EU calls for ICANN independence
Posted on 5 May 2009 at 10:50
The EU wants to see The Internet Corporation for Assigned Names and Numbers (ICANN) shorn of its ties to the US Government, and be made fully independent.
ICANN is the body in charge of assigning Internet addresses such as .com and .net, and though it's a not-for-profit organisation it operates under the aegis of the US Department of Commerce.
This set-up has earned the ire of the European Union's information commissioner, Viviane Reding, who cited the pressure on ICANN from right-wing politicians to stop .xxx from becoming a domain name for pornography, as evidence the body needs to become independent.
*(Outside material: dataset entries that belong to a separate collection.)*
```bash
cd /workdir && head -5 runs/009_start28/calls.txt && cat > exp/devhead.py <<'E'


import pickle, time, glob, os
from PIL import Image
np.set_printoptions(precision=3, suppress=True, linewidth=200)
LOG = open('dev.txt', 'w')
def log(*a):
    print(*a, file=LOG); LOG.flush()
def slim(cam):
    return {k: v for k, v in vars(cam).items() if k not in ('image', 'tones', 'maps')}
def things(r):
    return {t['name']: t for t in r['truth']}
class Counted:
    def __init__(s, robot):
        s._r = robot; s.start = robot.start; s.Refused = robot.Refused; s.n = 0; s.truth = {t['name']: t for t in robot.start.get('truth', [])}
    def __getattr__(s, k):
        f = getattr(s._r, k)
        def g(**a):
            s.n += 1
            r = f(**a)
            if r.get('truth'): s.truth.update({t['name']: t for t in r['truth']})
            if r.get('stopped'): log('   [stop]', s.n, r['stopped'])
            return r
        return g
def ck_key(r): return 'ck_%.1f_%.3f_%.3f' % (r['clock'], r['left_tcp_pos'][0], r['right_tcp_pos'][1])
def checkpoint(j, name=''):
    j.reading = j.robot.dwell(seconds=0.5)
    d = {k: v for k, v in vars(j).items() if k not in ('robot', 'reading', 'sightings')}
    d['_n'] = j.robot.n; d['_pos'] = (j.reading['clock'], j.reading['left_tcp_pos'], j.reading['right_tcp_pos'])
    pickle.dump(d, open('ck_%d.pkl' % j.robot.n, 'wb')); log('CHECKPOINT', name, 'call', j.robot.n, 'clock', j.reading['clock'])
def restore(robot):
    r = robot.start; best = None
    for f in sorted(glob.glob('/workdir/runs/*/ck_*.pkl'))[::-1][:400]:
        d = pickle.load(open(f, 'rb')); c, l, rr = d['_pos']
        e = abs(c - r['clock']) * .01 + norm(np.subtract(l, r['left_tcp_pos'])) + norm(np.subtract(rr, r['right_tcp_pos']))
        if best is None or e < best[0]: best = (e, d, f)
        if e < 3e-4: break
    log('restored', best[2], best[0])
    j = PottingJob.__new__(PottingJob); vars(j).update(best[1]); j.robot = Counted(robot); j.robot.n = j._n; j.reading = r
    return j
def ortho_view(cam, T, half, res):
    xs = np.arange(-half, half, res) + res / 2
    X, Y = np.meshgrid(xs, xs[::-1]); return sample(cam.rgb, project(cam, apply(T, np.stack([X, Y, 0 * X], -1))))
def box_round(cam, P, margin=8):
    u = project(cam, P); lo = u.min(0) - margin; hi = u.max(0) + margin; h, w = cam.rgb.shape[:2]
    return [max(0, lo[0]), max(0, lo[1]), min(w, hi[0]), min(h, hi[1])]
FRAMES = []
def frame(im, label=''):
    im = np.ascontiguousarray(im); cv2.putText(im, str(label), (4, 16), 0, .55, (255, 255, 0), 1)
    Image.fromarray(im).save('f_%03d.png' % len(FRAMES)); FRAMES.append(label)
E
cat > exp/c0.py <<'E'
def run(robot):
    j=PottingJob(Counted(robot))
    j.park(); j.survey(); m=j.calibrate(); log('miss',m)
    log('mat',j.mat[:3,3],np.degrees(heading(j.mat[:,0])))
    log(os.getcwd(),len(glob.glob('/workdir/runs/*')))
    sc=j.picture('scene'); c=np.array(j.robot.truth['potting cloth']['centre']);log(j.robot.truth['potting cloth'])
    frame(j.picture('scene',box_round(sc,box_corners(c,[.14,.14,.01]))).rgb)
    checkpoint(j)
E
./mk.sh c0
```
ICANN's operating agreement with the US government expires at the end of September, meaning that come October it could be cut free.
"This opens the door for the full privatisation of ICANN and it also raises the question of to whom ICANN should be accountable, as from 1 October," says EU Information Society Commissioner Viviane Reding.
She has urged US President Barack Obama to agree to a "new, more accountable, more transparent, more democratic and more multilateral form of internet governance."
Reding wants ICANN to be overseen by an independent judicial body as well as a "G12 for Internet Governance" to discuss Internet and security issues.
"In the long run, it is not defendable that the government department of only one country has oversight of an internet function which is used by hundreds of millions of people in countries all over the world," says Reding.
Such a "G12" would include two representatives from each North America, South America, Europe and Africa, three representatives from Asia and Australia, as well as the chairman of ICANN as a non-voting member.